Cara Berinvestasi dalam Emas Modern: Perdagangan CFD (Kontrak untuk Perbedaan) Melalui platform perdagangan Ini memungkinkan untuk berspekulasi tentang naik dan turun tanpa harus membeli emas asli.
5. Real Estat (Real Estat)
Selama krisis, real estat menjadi jauh lebih murah, dan penjual buru-buru mengubahnya menjadi uang. Orang dengan uang dingin dapat menemukan “produk bagus” dengan harga bagus, menyimpannya untuk dijual kembali atau disewakan.
Berinvestasi dalam Derivatif Short atau Put di Pasar Saham
Jika saham pasar menurun. Investor berpengalaman dapat:
Tapi hati-hati: Metode ini membawa risiko tinggi. Anda harus mempelajarinya secara mendalam.
Pedoman untuk berinvestasi di pasar bearish
Kesimpulan: Deflasi yang Perlu Anda Ketahui
Fakta sederhana: Deflasi lebih buruk dari yang terlihat, karena ketika benar-benar terjadi, itu menciptakan siklus negatif yang sulit diperbaiki. Pengangguran, ketakutan, berhenti membeli - semuanya terkait dalam rantai.

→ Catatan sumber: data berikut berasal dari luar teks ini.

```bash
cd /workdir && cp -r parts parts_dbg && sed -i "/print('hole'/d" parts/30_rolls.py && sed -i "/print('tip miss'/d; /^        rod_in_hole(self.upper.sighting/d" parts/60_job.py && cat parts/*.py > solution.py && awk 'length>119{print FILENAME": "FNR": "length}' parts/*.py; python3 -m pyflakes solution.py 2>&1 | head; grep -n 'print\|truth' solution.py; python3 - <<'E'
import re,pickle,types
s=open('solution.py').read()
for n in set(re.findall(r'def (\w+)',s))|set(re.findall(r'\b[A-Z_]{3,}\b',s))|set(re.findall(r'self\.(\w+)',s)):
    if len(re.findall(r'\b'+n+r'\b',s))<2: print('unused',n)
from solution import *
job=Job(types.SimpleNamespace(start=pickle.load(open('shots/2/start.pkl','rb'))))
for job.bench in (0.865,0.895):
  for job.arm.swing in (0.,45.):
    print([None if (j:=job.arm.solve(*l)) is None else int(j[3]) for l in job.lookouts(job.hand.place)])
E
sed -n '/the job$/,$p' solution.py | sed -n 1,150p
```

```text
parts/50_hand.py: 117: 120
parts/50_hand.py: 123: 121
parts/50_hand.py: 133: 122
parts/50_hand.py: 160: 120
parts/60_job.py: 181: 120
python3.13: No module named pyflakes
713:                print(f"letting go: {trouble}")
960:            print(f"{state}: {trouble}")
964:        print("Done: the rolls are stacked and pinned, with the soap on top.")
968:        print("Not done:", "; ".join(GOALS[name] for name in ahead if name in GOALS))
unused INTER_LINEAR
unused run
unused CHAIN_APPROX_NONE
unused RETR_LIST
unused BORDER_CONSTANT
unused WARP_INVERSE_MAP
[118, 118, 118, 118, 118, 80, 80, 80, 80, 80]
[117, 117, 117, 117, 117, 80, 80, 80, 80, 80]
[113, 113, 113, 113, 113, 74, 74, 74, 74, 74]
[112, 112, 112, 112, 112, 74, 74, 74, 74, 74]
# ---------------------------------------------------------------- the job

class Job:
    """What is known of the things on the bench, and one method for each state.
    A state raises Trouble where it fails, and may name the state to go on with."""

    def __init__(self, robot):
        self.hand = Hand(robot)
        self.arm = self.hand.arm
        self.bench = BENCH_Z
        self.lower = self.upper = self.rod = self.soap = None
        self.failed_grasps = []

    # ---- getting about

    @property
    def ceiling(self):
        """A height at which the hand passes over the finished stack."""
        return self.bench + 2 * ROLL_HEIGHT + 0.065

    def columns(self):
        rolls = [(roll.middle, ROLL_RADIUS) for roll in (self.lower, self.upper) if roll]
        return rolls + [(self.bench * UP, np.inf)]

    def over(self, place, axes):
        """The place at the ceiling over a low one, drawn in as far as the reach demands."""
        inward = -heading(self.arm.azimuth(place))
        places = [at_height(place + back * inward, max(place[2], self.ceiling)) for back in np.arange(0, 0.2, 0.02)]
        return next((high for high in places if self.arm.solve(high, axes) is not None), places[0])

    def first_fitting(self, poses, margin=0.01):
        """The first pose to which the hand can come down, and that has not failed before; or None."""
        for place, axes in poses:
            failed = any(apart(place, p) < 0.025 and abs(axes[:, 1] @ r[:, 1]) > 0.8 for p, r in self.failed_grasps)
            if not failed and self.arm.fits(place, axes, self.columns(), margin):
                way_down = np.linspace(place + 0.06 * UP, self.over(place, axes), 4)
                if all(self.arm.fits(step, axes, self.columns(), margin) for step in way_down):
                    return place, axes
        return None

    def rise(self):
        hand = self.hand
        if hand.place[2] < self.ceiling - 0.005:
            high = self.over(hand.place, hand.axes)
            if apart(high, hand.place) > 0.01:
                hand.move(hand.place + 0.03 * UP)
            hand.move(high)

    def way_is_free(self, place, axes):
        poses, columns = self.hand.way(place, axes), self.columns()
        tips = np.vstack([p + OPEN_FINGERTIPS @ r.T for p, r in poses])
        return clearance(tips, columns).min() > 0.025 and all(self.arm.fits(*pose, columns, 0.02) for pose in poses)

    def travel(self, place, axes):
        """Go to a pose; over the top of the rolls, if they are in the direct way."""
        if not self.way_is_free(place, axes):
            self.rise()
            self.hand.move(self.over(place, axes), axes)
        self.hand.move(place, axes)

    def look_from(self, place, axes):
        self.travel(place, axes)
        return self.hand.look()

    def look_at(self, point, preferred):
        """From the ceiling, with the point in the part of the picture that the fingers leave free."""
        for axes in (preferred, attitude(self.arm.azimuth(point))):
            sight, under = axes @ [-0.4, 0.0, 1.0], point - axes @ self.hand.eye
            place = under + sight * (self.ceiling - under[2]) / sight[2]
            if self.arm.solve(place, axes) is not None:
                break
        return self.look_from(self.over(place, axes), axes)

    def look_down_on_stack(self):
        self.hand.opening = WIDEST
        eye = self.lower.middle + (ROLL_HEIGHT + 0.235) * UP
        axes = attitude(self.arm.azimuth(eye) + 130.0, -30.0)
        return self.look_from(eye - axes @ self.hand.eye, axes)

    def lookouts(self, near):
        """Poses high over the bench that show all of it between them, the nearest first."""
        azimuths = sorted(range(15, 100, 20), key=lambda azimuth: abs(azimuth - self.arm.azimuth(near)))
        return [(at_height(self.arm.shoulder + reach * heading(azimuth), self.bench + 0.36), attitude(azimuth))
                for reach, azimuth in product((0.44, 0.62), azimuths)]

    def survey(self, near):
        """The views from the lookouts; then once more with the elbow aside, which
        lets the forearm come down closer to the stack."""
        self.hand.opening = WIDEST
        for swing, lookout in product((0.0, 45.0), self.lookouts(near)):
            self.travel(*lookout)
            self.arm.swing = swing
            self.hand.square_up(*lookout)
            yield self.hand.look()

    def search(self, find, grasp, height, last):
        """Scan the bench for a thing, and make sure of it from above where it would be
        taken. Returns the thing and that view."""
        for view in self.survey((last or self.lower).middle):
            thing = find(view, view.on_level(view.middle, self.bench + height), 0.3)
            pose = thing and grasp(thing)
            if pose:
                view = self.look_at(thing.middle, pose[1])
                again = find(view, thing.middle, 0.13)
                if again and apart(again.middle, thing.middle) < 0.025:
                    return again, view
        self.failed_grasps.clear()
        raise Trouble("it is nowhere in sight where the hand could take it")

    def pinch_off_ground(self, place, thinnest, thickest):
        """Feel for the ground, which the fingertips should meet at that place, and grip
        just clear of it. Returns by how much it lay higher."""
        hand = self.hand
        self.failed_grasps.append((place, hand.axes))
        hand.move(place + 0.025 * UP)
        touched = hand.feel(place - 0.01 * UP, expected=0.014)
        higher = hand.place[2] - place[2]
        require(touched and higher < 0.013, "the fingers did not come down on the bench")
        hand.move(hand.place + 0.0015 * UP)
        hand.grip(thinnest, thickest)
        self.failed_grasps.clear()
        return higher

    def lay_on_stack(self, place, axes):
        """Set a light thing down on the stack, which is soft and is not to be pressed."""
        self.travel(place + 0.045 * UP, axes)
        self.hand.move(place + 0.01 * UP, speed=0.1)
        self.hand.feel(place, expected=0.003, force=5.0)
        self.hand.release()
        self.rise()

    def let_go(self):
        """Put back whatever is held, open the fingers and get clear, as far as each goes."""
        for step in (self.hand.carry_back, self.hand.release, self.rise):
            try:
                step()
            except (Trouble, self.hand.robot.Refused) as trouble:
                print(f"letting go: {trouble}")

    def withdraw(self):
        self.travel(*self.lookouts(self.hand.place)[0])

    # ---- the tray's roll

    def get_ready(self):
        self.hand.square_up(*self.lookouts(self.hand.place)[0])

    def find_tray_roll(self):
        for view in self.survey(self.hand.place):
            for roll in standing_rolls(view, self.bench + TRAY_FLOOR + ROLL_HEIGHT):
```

Tapi ada kabar baik: Bagi investor yang tahu intinya. Tingkat Perkiraan Periode krisis adalah waktu untuk menemukan perdagangan. Temukan investasi murah untuk pengembalian masa depan yang lebih tinggi.
Kata kunci: Perencanaan Keuangan Lakukan riset Anda dan buat keputusan yang cermat.